Convection driven by a nonuniform radiative internal heat source in a cavity

While most studies of convection driven by an internal heat source in a fluid layer have been focused on a uniform heating of the fluid, the nonuniformity in the heat source has important implications for the temperature and flow fields, and the boundary heat fluxes.

Here, using direct numerical simulations we examine convection in a square cavity subject to a highly nonuniform internal heating generated by the energy deposition of a proton beam, motivated by applications in medical isotope production.  The internal heat source has a gaussian distribution in the direction of gravity (vertical) with a maximum at the center of the cavity.
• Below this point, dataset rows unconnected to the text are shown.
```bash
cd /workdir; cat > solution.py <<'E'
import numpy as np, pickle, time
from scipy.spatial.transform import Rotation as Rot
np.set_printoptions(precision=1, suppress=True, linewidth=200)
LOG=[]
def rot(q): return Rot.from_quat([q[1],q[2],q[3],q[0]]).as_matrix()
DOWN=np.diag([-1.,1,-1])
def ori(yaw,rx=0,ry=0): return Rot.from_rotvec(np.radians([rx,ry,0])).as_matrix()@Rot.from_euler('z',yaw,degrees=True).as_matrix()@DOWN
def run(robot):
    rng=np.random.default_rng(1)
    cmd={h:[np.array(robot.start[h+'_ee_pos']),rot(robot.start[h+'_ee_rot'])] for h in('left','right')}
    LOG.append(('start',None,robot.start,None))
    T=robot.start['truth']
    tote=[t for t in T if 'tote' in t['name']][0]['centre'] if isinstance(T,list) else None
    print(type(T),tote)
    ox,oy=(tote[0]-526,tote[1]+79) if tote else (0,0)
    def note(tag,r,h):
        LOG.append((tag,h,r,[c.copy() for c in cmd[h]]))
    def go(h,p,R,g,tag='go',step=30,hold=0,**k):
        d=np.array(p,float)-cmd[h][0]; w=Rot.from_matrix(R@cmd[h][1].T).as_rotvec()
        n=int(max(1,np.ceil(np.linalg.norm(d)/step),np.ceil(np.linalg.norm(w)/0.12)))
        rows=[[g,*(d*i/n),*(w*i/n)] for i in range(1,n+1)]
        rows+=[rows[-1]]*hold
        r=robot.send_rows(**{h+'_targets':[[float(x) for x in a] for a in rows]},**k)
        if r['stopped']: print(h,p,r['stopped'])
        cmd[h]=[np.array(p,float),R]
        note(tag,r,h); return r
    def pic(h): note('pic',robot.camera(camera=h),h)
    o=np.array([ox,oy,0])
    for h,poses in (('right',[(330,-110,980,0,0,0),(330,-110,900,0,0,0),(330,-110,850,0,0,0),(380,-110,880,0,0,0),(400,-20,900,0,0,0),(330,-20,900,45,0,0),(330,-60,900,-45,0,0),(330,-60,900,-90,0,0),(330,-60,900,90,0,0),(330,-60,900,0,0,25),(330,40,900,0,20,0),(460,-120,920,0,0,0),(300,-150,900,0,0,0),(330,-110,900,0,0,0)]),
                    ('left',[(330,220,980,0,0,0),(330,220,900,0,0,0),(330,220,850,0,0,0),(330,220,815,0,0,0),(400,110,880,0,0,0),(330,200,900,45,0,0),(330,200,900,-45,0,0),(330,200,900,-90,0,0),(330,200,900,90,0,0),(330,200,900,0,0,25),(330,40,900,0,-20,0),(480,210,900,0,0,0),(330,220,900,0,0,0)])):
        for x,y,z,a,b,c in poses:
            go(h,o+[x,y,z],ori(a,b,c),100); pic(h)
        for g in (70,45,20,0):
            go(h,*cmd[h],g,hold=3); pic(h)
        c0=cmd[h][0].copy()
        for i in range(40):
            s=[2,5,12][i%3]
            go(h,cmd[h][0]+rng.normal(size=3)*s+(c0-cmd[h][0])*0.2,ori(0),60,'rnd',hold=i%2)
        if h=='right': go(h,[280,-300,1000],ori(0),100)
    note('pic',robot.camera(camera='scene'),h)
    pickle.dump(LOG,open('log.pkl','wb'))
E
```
Two convective cells are formed in the horizontal direction, separated at the location where the internal heating stops. Interestingly, the scaling of the maximum and averaged temperatures with the Rayleigh number compare similarly to previously found power laws for uniformly heated fluid layers. At higher levels of internal heating, the layer of fluid near the top cold boundary becomes convectively unstable via Rayleigh–Taylor (RT) instabilities. The critical Rayleigh number for the onset of these instabilities was also close to uniform internal heating. The size of the convective cells plays a crucial role in controlling the maximum temperature and the growth of RT instabilities. By comparing the rate of growth of the RT instabilities from the linear stability analysis of self-similar temperature profiles to the rate of advection of the instabilities to the boundaries of the cavity, we develop a model for predicting the occurrence of RT instabilities.